Agree with her ideology, but unfortunately the book also reads idealistically. By this I mean that while Shiva is a hard-hitter on pointing the finger to far too often unseen crimes, but after almost 200 pages, I still don’t feel she has offered a wide solution to any of it beyond “stand together, go against the evil coorperations”. Which is not very concrete. The book is agonizingly repetitive and a chore to read. Often I lost my place and thought to myself “I’ll just start at this paragraph, because ultimately it won’t matter if I accidentally skip one”. The concept of Earth Democracy is brilliant, the book just isn’t.

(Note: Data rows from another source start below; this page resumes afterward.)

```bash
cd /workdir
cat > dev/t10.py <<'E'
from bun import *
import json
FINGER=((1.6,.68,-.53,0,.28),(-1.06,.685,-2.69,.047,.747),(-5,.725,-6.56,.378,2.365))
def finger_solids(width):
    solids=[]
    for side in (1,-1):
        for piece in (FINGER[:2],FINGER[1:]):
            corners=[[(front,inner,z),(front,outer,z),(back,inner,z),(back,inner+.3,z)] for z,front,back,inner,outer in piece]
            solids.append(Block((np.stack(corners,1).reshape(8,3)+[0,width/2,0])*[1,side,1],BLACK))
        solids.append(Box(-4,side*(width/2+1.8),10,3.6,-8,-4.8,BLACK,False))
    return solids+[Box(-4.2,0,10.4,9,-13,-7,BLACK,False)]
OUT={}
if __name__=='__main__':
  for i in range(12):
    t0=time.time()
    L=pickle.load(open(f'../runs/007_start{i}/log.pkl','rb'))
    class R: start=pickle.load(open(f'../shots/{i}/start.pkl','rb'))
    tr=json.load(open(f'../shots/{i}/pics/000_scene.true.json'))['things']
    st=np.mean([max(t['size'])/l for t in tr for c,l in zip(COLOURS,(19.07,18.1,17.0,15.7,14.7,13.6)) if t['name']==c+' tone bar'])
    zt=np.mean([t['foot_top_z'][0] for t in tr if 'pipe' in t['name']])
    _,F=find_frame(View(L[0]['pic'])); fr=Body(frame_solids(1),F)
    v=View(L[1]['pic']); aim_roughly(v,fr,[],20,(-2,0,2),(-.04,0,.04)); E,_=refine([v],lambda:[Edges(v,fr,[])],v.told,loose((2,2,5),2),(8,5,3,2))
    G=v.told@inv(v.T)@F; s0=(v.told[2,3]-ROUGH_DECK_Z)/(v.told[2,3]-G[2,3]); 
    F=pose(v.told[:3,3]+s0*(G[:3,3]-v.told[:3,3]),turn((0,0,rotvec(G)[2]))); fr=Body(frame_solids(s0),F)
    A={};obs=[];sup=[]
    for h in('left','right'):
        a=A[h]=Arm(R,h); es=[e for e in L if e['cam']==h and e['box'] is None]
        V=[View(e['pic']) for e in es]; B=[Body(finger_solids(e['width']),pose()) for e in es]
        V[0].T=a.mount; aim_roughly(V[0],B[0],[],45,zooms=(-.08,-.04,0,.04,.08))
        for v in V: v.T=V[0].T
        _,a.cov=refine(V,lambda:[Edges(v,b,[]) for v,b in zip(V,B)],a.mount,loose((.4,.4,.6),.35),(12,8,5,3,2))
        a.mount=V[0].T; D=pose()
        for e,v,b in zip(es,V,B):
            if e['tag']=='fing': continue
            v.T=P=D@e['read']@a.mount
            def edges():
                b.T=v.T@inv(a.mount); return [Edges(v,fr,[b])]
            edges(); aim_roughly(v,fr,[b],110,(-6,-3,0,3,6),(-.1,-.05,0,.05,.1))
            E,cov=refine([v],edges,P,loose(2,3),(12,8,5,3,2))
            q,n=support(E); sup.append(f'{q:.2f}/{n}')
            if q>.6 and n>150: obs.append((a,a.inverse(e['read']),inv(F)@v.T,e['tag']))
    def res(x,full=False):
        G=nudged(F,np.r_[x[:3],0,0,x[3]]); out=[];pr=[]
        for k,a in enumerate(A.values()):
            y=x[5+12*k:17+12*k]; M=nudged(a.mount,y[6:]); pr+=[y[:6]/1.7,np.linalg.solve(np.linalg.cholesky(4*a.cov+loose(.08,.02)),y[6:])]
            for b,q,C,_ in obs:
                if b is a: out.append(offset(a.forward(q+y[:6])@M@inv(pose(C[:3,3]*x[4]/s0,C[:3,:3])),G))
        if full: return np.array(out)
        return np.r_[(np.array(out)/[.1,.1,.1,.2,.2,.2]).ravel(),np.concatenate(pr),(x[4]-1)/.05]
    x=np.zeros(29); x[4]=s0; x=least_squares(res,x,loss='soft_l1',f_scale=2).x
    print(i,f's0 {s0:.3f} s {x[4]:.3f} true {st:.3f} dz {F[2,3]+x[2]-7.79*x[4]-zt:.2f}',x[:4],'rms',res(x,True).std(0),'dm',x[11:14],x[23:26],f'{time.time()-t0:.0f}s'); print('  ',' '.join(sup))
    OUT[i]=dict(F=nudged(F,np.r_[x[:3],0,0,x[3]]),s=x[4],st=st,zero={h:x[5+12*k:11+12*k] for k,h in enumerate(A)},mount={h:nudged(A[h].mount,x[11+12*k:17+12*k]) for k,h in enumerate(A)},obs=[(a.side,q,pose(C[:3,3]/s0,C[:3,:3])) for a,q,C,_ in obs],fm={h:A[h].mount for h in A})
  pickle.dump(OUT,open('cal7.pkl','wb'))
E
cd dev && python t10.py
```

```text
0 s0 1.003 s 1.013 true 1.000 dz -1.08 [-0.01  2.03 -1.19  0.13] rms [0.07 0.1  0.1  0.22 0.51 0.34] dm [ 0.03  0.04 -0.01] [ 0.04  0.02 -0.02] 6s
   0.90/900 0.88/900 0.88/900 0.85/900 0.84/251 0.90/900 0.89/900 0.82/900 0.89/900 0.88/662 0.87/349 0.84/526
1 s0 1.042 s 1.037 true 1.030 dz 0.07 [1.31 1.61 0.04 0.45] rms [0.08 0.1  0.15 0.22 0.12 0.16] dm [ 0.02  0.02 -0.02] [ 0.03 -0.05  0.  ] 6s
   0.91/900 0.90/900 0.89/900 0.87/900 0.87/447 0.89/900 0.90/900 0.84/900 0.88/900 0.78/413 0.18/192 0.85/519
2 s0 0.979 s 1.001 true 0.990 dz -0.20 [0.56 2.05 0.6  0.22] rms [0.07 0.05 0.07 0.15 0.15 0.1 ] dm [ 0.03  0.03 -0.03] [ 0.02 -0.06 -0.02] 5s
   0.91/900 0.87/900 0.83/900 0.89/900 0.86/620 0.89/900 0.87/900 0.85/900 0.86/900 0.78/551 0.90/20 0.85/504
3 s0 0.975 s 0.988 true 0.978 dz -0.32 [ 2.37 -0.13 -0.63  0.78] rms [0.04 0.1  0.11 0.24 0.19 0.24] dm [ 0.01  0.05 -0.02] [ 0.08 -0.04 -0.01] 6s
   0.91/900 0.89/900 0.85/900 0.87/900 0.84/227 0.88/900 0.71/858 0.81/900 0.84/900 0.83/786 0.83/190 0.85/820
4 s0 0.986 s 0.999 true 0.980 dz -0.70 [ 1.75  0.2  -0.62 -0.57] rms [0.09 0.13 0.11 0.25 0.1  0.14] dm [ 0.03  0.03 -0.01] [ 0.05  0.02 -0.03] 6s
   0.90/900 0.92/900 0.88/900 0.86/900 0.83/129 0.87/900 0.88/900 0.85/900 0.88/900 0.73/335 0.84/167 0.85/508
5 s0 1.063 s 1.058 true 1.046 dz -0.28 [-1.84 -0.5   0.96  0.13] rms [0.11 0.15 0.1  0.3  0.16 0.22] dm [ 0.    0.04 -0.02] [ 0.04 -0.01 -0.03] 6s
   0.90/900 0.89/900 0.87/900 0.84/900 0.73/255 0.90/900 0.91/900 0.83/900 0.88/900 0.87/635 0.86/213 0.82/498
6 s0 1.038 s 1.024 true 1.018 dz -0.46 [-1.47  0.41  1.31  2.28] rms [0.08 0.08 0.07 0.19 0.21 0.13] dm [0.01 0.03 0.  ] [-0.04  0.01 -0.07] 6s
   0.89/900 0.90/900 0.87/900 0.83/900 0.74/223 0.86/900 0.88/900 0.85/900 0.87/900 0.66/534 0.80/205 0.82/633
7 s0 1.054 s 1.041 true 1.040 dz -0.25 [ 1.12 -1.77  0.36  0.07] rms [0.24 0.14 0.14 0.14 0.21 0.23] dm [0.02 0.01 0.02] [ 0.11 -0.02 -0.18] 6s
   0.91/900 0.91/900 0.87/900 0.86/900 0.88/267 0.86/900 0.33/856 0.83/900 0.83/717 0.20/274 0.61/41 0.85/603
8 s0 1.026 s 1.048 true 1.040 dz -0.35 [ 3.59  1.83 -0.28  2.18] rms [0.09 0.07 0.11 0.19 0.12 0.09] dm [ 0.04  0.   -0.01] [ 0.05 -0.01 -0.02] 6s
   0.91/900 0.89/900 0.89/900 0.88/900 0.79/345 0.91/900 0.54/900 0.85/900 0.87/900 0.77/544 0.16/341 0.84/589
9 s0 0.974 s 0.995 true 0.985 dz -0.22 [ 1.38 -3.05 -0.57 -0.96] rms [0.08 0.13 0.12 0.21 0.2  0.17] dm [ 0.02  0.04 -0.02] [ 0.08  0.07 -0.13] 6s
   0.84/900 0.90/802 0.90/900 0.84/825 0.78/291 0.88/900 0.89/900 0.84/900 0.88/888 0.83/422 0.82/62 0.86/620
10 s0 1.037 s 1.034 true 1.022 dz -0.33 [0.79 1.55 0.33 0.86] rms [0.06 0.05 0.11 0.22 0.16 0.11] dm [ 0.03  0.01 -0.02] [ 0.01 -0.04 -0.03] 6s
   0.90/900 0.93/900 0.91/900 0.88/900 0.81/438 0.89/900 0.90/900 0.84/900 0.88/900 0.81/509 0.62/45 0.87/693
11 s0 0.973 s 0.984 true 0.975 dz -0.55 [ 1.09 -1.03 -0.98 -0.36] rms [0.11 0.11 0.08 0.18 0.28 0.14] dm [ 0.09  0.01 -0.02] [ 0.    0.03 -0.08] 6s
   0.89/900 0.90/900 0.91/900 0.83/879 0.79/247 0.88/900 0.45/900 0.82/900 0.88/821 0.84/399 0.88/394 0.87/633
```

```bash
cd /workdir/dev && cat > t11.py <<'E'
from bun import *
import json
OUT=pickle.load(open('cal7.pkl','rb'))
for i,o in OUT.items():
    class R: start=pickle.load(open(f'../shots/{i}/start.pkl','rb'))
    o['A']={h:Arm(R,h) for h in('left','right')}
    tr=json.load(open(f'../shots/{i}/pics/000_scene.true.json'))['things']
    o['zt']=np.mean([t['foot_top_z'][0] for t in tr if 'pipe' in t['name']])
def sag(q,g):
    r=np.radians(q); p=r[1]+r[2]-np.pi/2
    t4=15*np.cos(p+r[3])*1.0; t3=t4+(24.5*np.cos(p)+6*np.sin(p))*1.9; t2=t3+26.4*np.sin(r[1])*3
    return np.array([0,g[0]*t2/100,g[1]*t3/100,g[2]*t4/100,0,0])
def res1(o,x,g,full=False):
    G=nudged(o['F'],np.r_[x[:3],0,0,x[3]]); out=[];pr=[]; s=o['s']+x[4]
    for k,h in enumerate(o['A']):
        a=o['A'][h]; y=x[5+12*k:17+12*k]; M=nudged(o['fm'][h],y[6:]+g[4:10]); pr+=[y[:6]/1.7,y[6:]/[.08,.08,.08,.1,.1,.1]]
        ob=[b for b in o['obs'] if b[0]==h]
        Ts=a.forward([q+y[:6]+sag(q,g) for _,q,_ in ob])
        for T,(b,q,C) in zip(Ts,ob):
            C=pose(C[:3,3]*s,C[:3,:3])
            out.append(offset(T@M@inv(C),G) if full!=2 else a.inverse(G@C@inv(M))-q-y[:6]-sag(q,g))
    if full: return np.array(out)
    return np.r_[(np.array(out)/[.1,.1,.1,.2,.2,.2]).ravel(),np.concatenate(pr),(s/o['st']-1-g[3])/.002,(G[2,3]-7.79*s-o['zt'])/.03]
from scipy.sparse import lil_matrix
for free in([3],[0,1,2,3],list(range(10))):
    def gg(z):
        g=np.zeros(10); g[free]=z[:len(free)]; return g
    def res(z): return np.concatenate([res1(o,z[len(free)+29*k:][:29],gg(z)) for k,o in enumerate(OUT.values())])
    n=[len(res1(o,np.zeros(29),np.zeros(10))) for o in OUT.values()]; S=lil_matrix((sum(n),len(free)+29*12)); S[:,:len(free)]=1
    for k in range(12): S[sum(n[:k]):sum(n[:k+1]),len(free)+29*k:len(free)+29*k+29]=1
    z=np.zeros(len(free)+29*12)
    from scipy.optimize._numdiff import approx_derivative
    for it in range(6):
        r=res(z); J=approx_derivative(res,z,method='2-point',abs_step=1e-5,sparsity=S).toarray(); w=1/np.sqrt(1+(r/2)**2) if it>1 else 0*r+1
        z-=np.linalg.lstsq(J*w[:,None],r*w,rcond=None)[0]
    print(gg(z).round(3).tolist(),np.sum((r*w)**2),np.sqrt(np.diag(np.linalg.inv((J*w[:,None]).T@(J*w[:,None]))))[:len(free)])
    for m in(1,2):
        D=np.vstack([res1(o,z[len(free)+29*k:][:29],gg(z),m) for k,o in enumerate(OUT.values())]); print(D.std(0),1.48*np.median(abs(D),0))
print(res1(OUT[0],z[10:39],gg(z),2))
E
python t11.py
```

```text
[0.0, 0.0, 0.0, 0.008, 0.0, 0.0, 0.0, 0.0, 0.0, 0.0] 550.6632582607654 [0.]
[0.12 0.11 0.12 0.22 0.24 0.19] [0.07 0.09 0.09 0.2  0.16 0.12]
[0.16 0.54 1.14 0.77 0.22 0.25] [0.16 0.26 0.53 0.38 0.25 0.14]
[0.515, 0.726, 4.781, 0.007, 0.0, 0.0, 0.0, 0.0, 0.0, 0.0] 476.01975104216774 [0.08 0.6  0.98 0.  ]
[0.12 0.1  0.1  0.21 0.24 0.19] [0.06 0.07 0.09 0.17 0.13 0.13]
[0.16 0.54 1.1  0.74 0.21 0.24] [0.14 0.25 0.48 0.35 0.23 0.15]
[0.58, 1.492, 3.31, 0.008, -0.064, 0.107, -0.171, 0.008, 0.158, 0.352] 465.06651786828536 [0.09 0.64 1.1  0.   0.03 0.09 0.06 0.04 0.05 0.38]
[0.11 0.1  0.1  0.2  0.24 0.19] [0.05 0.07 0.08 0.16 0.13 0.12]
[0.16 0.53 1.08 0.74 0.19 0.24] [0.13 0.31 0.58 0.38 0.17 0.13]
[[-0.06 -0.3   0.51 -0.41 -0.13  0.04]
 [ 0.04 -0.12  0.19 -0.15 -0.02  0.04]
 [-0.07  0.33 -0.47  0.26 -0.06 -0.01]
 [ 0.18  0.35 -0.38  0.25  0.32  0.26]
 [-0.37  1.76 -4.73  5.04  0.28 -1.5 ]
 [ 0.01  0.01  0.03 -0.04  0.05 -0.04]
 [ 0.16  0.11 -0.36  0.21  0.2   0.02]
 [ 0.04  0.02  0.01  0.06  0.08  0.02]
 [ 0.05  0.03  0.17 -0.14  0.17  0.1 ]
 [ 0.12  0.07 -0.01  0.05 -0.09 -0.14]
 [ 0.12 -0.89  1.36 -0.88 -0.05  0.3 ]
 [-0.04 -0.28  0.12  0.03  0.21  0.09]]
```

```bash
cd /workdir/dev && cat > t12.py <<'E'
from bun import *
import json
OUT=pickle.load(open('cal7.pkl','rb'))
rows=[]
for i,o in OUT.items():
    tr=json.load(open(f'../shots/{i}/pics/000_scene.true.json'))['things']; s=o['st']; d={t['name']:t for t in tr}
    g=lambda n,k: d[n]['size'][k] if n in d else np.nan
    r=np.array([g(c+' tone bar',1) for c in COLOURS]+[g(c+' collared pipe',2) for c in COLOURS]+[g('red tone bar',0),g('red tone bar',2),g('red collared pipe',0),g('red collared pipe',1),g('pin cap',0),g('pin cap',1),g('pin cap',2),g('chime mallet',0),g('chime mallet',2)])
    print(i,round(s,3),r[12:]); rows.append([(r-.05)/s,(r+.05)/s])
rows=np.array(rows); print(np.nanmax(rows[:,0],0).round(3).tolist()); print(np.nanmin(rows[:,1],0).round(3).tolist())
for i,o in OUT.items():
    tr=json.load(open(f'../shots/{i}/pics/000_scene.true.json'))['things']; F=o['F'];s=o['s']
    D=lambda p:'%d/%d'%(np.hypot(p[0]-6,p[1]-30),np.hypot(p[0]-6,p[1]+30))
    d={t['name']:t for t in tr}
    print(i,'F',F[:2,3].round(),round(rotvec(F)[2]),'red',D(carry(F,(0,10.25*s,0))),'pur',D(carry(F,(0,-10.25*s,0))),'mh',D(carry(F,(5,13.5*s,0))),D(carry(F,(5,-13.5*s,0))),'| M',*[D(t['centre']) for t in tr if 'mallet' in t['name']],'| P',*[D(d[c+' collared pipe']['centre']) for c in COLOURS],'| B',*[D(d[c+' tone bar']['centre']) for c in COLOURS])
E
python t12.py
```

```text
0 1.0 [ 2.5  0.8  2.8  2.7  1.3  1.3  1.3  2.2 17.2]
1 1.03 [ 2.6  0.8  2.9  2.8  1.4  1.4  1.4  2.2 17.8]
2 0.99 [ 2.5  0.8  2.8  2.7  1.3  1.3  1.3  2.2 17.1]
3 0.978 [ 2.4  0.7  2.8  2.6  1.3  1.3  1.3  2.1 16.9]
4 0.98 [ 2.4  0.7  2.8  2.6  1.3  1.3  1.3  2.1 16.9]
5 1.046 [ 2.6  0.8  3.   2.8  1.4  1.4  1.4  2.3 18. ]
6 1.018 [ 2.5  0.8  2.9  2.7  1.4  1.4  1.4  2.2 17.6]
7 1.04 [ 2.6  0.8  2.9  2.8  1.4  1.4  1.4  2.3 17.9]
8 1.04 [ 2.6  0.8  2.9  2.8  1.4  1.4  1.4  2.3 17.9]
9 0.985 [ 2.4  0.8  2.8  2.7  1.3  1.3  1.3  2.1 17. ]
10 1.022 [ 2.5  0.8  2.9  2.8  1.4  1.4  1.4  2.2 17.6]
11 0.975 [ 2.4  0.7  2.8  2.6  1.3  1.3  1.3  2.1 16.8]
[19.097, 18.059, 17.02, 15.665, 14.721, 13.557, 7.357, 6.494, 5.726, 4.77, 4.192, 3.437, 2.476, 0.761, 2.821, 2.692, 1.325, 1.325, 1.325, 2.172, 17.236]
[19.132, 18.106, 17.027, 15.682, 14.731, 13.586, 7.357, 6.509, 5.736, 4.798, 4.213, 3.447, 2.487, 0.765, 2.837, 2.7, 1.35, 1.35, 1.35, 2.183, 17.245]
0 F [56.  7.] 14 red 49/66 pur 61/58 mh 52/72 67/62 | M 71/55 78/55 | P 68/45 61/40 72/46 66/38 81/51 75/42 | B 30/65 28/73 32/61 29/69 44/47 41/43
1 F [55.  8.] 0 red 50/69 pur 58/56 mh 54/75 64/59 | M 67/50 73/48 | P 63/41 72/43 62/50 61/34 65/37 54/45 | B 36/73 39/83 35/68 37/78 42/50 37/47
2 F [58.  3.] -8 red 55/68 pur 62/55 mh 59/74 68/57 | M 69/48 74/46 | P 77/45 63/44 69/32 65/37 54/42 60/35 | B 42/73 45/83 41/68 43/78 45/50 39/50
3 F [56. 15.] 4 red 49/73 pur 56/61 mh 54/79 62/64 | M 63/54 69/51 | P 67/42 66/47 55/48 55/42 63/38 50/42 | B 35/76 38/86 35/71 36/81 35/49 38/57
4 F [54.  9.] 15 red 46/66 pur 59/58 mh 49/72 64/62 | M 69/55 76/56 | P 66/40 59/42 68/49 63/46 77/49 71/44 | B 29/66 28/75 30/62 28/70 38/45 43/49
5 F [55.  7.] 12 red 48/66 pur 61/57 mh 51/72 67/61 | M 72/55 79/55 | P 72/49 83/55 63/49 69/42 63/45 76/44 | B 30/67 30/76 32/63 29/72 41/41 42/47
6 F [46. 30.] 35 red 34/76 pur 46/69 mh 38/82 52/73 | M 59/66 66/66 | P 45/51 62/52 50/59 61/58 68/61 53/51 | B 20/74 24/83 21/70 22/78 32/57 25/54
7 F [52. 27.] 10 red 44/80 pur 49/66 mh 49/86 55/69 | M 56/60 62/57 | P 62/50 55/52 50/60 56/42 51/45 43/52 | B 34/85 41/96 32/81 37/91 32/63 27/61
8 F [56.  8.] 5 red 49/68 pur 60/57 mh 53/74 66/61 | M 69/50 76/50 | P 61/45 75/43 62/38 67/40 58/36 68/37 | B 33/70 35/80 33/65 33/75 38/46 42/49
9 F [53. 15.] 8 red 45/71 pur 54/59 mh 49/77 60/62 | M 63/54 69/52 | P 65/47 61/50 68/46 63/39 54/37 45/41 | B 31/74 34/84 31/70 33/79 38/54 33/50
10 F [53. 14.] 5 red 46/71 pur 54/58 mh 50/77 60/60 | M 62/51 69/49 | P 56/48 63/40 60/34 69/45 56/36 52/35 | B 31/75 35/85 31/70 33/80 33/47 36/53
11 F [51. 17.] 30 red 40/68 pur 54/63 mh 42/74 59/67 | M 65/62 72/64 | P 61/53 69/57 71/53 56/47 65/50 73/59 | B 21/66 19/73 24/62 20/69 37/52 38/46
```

i would give this a 3.8, maybe? it's an excellent idea with some really strong real world examples that i appreciate so much. the only thing that bothers me is that it's way too long, because the further you get into the book, the more it's just Shiva repeating herself in a way that becomes exhausting even if you agree with her. :/ if she'd kept it short and sweet, it would be a much stronger piece.
Interessanti i moltissimi dati riportati, ma soprattutto alcune grandi intuizioni concettuali, a partire dal fatto che la Rivoluzione verde si inventa le alte rese escludendo dal computo tutte le produzioni non industriali come la paglia.